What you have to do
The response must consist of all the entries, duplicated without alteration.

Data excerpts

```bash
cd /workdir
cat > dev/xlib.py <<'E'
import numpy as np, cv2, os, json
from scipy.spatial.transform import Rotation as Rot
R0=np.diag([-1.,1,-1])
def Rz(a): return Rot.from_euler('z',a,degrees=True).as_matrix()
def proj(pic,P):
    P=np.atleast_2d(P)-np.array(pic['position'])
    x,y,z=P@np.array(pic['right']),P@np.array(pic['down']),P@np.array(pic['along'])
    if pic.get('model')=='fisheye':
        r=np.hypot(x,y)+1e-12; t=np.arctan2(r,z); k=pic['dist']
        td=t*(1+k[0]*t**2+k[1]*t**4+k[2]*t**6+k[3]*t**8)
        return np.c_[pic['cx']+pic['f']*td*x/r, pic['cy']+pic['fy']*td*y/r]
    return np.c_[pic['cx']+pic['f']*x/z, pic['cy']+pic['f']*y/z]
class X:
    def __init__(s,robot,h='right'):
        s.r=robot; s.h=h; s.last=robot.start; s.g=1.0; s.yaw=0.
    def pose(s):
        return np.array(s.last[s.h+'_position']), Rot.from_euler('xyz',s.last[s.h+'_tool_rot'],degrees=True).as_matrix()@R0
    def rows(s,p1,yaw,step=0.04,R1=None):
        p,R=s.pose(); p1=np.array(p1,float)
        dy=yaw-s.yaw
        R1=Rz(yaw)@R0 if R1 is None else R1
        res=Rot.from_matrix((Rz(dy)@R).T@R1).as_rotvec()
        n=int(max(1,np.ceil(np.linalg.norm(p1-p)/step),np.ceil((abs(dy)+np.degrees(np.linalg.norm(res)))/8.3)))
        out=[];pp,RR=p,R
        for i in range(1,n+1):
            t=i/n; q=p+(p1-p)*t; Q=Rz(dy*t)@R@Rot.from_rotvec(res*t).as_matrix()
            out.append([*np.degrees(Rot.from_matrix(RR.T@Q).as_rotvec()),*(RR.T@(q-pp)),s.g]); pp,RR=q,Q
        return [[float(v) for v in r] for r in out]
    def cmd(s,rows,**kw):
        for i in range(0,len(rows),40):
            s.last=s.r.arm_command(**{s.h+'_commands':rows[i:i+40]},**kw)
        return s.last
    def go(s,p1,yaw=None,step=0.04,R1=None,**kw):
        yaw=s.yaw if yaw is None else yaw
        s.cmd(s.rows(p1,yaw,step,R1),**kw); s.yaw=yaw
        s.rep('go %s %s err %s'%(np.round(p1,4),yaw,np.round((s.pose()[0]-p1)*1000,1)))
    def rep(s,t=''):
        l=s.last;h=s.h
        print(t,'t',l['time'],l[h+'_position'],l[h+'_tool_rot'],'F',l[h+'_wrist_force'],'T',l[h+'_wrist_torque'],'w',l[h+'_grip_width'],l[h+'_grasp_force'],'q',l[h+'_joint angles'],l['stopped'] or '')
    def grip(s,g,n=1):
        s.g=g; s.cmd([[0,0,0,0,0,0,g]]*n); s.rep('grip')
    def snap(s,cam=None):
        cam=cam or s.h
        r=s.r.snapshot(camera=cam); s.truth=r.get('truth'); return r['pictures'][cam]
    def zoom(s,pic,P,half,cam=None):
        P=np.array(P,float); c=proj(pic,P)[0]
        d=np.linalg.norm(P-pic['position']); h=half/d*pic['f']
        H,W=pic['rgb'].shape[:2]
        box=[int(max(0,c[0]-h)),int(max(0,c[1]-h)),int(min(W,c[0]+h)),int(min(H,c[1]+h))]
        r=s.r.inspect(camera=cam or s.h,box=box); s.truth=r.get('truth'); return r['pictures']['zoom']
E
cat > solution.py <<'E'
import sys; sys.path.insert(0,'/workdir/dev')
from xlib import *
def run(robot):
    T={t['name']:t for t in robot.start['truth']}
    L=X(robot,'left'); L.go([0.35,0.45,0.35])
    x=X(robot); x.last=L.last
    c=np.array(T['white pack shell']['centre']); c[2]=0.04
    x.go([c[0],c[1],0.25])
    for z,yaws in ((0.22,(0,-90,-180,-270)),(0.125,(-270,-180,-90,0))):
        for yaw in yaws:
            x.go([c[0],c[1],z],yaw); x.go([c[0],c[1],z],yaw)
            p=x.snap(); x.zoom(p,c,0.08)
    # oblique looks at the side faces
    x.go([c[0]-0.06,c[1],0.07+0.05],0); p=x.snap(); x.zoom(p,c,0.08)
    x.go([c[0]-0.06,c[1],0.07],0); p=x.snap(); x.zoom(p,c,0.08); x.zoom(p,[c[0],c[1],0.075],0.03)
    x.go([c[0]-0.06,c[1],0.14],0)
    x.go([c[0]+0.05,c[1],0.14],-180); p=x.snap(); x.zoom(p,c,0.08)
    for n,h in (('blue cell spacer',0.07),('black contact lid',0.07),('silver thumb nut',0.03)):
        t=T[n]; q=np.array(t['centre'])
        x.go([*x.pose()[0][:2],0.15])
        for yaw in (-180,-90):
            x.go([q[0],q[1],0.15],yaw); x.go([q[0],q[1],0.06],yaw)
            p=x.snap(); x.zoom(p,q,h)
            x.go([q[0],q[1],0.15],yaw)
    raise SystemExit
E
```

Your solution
```bash
cd /workdir
cat > dev/xlib.py <<'E'
import numpy as np, cv2, os, json
from scipy.spatial.transform import Rotation as Rot
R0=np.diag([-1.,1,-1])
def Rz(a): return Rot.from_euler('z',a,degrees=True).as_matrix()
def proj(pic,P):
    P=np.atleast_2d(P)-np.array(pic['position'])
    x,y,z=P@np.array(pic['right']),P@np.array(pic['down']),P@np.array(pic['along'])
    if pic.get('model')=='fisheye':
        r=np.hypot(x,y)+1e-12; t=np.arctan2(r,z); k=pic['dist']
        td=t*(1+k[0]*t**2+k[1]*t**4+k[2]*t**6+k[3]*t**8)
        return np.c_[pic['cx']+pic['f']*td*x/r, pic['cy']+pic['fy']*td*y/r]
    return np.c_[pic['cx']+pic['f']*x/z, pic['cy']+pic['f']*y/z]
class X:
    def __init__(s,robot,h='right'):
        s.r=robot; s.h=h; s.last=robot.start; s.g=1.0; s.yaw=0.
    def pose(s):
        return np.array(s.last[s.h+'_position']), Rot.from_euler('xyz',s.last[s.h+'_tool_rot'],degrees=True).as_matrix()@R0
    def rows(s,p1,yaw,step=0.04,R1=None):
        p,R=s.pose(); p1=np.array(p1,float)
        dy=yaw-s.yaw
        R1=Rz(yaw)@R0 if R1 is None else R1
        res=Rot.from_matrix((Rz(dy)@R).T@R1).as_rotvec()
        n=int(max(1,np.ceil(np.linalg.norm(p1-p)/step),np.ceil((abs(dy)+np.degrees(np.linalg.norm(res)))/8.3)))
        out=[];pp,RR=p,R
        for i in range(1,n+1):
            t=i/n; q=p+(p1-p)*t; Q=Rz(dy*t)@R@Rot.from_rotvec(res*t).as_matrix()
            out.append([*np.degrees(Rot.from_matrix(RR.T@Q).as_rotvec()),*(RR.T@(q-pp)),s.g]); pp,RR=q,Q
        return [[float(v) for v in r] for r in out]
    def cmd(s,rows,**kw):
        for i in range(0,len(rows),40):
            s.last=s.r.arm_command(**{s.h+'_commands':rows[i:i+40]},**kw)
        return s.last
    def go(s,p1,yaw=None,step=0.04,R1=None,**kw):
        yaw=s.yaw if yaw is None else yaw
        s.cmd(s.rows(p1,yaw,step,R1),**kw); s.yaw=yaw
        s.rep('go %s %s err %s'%(np.round(p1,4),yaw,np.round((s.pose()[0]-p1)*1000,1)))
    def rep(s,t=''):
        l=s.last;h=s.h
        print(t,'t',l['time'],l[h+'_position'],l[h+'_tool_rot'],'F',l[h+'_wrist_force'],'T',l[h+'_wrist_torque'],'w',l[h+'_grip_width'],l[h+'_grasp_force'],'q',l[h+'_joint angles'],l['stopped'] or '')
    def grip(s,g,n=1):
        s.g=g; s.cmd([[0,0,0,0,0,0,g]]*n); s.rep('grip')
    def snap(s,cam=None):
        cam=cam or s.h
        r=s.r.snapshot(camera=cam); s.truth=r.get('truth'); return r['pictures'][cam]
    def zoom(s,pic,P,half,cam=None):
        P=np.array(P,float); c=proj(pic,P)[0]
        d=np.linalg.norm(P-pic['position']); h=half/d*pic['f']
        H,W=pic['rgb'].shape[:2]
        box=[int(max(0,c[0]-h)),int(max(0,c[1]-h)),int(min(W,c[0]+h)),int(min(H,c[1]+h))]
        r=s.r.inspect(camera=cam or s.h,box=box); s.truth=r.get('truth'); return r['pictures']['zoom']
E
cat > solution.py <<'E'
import sys; sys.path.insert(0,'/workdir/dev')
from xlib import *
def run(robot):
    T={t['name']:t for t in robot.start['truth']}
    L=X(robot,'left'); L.go([0.35,0.45,0.35])
    x=X(robot); x.last=L.last
    c=np.array(T['white pack shell']['centre']); c[2]=0.04
    x.go([c[0],c[1],0.25])
    for z,yaws in ((0.22,(0,-90,-180,-270)),(0.125,(-270,-180,-90,0))):
        for yaw in yaws:
            x.go([c[0],c[1],z],yaw); x.go([c[0],c[1],z],yaw)
            p=x.snap(); x.zoom(p,c,0.08)
    # oblique looks at the side faces
    x.go([c[0]-0.06,c[1],0.07+0.05],0); p=x.snap(); x.zoom(p,c,0.08)
    x.go([c[0]-0.06,c[1],0.07],0); p=x.snap(); x.zoom(p,c,0.08); x.zoom(p,[c[0],c[1],0.075],0.03)
    x.go([c[0]-0.06,c[1],0.14],0)
    x.go([c[0]+0.05,c[1],0.14],-180); p=x.snap(); x.zoom(p,c,0.08)
    for n,h in (('blue cell spacer',0.07),('black contact lid',0.07),('silver thumb nut',0.03)):
        t=T[n]; q=np.array(t['centre'])
        x.go([*x.pose()[0][:2],0.15])
        for yaw in (-180,-90):
            x.go([q[0],q[1],0.15],yaw); x.go([q[0],q[1],0.06],yaw)
            p=x.snap(); x.zoom(p,q,h)
            x.go([q[0],q[1],0.15],yaw)
    raise SystemExit
E
```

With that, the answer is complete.